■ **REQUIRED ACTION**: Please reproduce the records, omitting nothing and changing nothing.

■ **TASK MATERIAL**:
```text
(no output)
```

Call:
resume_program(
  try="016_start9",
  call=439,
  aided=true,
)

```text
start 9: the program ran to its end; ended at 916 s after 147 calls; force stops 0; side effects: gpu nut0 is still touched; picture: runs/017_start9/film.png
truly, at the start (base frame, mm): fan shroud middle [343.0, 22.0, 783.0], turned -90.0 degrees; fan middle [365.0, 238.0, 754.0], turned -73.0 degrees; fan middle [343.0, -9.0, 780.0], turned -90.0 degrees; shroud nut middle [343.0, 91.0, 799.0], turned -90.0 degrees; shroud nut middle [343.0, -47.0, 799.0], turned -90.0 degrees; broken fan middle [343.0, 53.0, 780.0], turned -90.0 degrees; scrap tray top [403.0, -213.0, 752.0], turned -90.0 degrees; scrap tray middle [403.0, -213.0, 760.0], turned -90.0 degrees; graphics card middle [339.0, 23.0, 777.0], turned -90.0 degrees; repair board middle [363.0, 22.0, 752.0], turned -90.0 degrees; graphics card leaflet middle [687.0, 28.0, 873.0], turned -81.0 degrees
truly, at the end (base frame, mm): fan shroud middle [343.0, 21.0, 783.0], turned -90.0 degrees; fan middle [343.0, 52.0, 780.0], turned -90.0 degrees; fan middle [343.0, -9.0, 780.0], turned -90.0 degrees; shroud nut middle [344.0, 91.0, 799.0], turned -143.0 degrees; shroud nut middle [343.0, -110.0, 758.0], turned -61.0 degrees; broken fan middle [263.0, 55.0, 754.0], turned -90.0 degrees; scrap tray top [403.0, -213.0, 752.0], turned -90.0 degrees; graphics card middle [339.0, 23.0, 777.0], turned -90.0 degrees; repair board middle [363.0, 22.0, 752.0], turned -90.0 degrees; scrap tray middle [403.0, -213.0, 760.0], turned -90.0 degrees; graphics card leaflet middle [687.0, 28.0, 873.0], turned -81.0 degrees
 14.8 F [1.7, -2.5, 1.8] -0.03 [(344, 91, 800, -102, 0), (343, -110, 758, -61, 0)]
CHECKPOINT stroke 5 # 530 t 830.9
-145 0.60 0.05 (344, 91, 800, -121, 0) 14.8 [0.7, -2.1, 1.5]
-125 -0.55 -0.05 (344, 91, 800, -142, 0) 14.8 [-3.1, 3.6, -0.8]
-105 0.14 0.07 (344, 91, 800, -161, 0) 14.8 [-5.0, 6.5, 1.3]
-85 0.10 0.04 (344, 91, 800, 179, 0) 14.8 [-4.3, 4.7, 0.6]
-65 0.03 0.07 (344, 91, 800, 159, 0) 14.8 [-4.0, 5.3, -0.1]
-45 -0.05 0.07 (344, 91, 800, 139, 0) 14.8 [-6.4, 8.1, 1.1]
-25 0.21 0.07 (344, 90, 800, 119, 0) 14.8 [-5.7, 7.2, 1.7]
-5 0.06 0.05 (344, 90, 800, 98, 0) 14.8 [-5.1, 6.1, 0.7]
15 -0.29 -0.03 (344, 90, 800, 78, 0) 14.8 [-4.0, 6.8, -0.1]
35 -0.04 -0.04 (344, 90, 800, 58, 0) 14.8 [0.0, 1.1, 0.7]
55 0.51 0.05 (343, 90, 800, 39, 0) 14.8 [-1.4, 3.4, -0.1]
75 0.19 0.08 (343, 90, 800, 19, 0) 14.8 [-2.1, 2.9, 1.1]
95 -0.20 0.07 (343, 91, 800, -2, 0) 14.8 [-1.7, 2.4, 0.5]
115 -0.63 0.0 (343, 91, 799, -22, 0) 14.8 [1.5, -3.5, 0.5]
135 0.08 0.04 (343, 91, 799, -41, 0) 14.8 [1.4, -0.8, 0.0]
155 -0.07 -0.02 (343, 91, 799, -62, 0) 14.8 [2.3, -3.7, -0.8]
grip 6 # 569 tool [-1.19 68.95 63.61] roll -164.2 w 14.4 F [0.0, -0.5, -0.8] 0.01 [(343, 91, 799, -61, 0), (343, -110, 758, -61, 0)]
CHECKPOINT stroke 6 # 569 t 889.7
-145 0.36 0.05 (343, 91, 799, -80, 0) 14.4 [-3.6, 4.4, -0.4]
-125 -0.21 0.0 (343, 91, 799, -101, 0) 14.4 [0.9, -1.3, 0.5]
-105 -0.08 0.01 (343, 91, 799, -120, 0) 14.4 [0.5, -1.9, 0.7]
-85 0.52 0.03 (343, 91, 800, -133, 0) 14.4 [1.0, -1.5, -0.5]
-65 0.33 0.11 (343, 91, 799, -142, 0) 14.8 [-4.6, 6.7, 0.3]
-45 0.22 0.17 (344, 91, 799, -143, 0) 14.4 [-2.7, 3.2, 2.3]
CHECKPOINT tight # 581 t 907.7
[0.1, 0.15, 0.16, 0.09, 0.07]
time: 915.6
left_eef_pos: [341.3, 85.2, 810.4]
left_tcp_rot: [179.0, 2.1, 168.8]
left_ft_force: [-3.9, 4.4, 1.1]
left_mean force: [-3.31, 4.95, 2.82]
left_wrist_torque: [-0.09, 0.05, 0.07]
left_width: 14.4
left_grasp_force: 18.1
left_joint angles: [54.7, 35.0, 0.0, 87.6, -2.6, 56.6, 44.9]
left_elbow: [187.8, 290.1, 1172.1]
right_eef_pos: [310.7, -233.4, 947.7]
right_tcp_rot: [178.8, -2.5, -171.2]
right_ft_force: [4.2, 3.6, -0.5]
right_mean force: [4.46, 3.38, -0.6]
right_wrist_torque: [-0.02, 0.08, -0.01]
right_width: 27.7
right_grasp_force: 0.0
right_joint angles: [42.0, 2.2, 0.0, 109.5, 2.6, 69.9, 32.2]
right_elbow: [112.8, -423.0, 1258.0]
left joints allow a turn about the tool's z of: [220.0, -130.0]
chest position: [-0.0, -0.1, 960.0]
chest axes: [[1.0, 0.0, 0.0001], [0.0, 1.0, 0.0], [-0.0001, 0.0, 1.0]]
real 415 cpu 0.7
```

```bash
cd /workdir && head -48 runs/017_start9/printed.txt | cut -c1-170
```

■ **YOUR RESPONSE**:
```text
(no output)
```

Call:
resume_program(
  try="016_start9",
  call=439,
  aided=true,
)

```text
start 9: the program ran to its end; ended at 916 s after 147 calls; force stops 0; side effects: gpu nut0 is still touched; picture: runs/017_start9/film.png
truly, at the start (base frame, mm): fan shroud middle [343.0, 22.0, 783.0], turned -90.0 degrees; fan middle [365.0, 238.0, 754.0], turned -73.0 degrees; fan middle [343.0, -9.0, 780.0], turned -90.0 degrees; shroud nut middle [343.0, 91.0, 799.0], turned -90.0 degrees; shroud nut middle [343.0, -47.0, 799.0], turned -90.0 degrees; broken fan middle [343.0, 53.0, 780.0], turned -90.0 degrees; scrap tray top [403.0, -213.0, 752.0], turned -90.0 degrees; scrap tray middle [403.0, -213.0, 760.0], turned -90.0 degrees; graphics card middle [339.0, 23.0, 777.0], turned -90.0 degrees; repair board middle [363.0, 22.0, 752.0], turned -90.0 degrees; graphics card leaflet middle [687.0, 28.0, 873.0], turned -81.0 degrees
truly, at the end (base frame, mm): fan shroud middle [343.0, 21.0, 783.0], turned -90.0 degrees; fan middle [343.0, 52.0, 780.0], turned -90.0 degrees; fan middle [343.0, -9.0, 780.0], turned -90.0 degrees; shroud nut middle [344.0, 91.0, 799.0], turned -143.0 degrees; shroud nut middle [343.0, -110.0, 758.0], turned -61.0 degrees; broken fan middle [263.0, 55.0, 754.0], turned -90.0 degrees; scrap tray top [403.0, -213.0, 752.0], turned -90.0 degrees; graphics card middle [339.0, 23.0, 777.0], turned -90.0 degrees; repair board middle [363.0, 22.0, 752.0], turned -90.0 degrees; scrap tray middle [403.0, -213.0, 760.0], turned -90.0 degrees; graphics card leaflet middle [687.0, 28.0, 873.0], turned -81.0 degrees
 14.8 F [1.7, -2.5, 1.8] -0.03 [(344, 91, 800, -102, 0), (343, -110, 758, -61, 0)]
CHECKPOINT stroke 5 # 530 t 830.9
-145 0.60 0.05 (344, 91, 800, -121, 0) 14.8 [0.7, -2.1, 1.5]
-125 -0.55 -0.05 (344, 91, 800, -142, 0) 14.8 [-3.1, 3.6, -0.8]
-105 0.14 0.07 (344, 91, 800, -161, 0) 14.8 [-5.0, 6.5, 1.3]
-85 0.10 0.04 (344, 91, 800, 179, 0) 14.8 [-4.3, 4.7, 0.6]
-65 0.03 0.07 (344, 91, 800, 159, 0) 14.8 [-4.0, 5.3, -0.1]
-45 -0.05 0.07 (344, 91, 800, 139, 0) 14.8 [-6.4, 8.1, 1.1]
-25 0.21 0.07 (344, 90, 800, 119, 0) 14.8 [-5.7, 7.2, 1.7]
-5 0.06 0.05 (344, 90, 800, 98, 0) 14.8 [-5.1, 6.1, 0.7]
15 -0.29 -0.03 (344, 90, 800, 78, 0) 14.8 [-4.0, 6.8, -0.1]
35 -0.04 -0.04 (344, 90, 800, 58, 0) 14.8 [0.0, 1.1, 0.7]
55 0.51 0.05 (343, 90, 800, 39, 0) 14.8 [-1.4, 3.4, -0.1]
75 0.19 0.08 (343, 90, 800, 19, 0) 14.8 [-2.1, 2.9, 1.1]
95 -0.20 0.07 (343, 91, 800, -2, 0) 14.8 [-1.7, 2.4, 0.5]
115 -0.63 0.0 (343, 91, 799, -22, 0) 14.8 [1.5, -3.5, 0.5]
135 0.08 0.04 (343, 91, 799, -41, 0) 14.8 [1.4, -0.8, 0.0]
155 -0.07 -0.02 (343, 91, 799, -62, 0) 14.8 [2.3, -3.7, -0.8]
grip 6 # 569 tool [-1.19 68.95 63.61] roll -164.2 w 14.4 F [0.0, -0.5, -0.8] 0.01 [(343, 91, 799, -61, 0), (343, -110, 758, -61, 0)]
CHECKPOINT stroke 6 # 569 t 889.7
-145 0.36 0.05 (343, 91, 799, -80, 0) 14.4 [-3.6, 4.4, -0.4]
-125 -0.21 0.0 (343, 91, 799, -101, 0) 14.4 [0.9, -1.3, 0.5]
-105 -0.08 0.01 (343, 91, 799, -120, 0) 14.4 [0.5, -1.9, 0.7]
-85 0.52 0.03 (343, 91, 800, -133, 0) 14.4 [1.0, -1.5, -0.5]
-65 0.33 0.11 (343, 91, 799, -142, 0) 14.8 [-4.6, 6.7, 0.3]
-45 0.22 0.17 (344, 91, 799, -143, 0) 14.4 [-2.7, 3.2, 2.3]
CHECKPOINT tight # 581 t 907.7
[0.1, 0.15, 0.16, 0.09, 0.07]
time: 915.6
left_eef_pos: [341.3, 85.2, 810.4]
left_tcp_rot: [179.0, 2.1, 168.8]
left_ft_force: [-3.9, 4.4, 1.1]
left_mean force: [-3.31, 4.95, 2.82]
left_wrist_torque: [-0.09, 0.05, 0.07]
left_width: 14.4
left_grasp_force: 18.1
left_joint angles: [54.7, 35.0, 0.0, 87.6, -2.6, 56.6, 44.9]
left_elbow: [187.8, 290.1, 1172.1]
right_eef_pos: [310.7, -233.4, 947.7]
right_tcp_rot: [178.8, -2.5, -171.2]
right_ft_force: [4.2, 3.6, -0.5]
right_mean force: [4.46, 3.38, -0.6]
right_wrist_torque: [-0.02, 0.08, -0.01]
right_width: 27.7
right_grasp_force: 0.0
right_joint angles: [42.0, 2.2, 0.0, 109.5, 2.6, 69.9, 32.2]
right_elbow: [112.8, -423.0, 1258.0]
left joints allow a turn about the tool's z of: [220.0, -130.0]
chest position: [-0.0, -0.1, 960.0]
chest axes: [[1.0, 0.0, 0.0001], [0.0, 1.0, 0.0], [-0.0001, 0.0, 1.0]]
real 415 cpu 0.7
```

```bash
cd /workdir && head -48 runs/017_start9/printed.txt | cut -c1-170
```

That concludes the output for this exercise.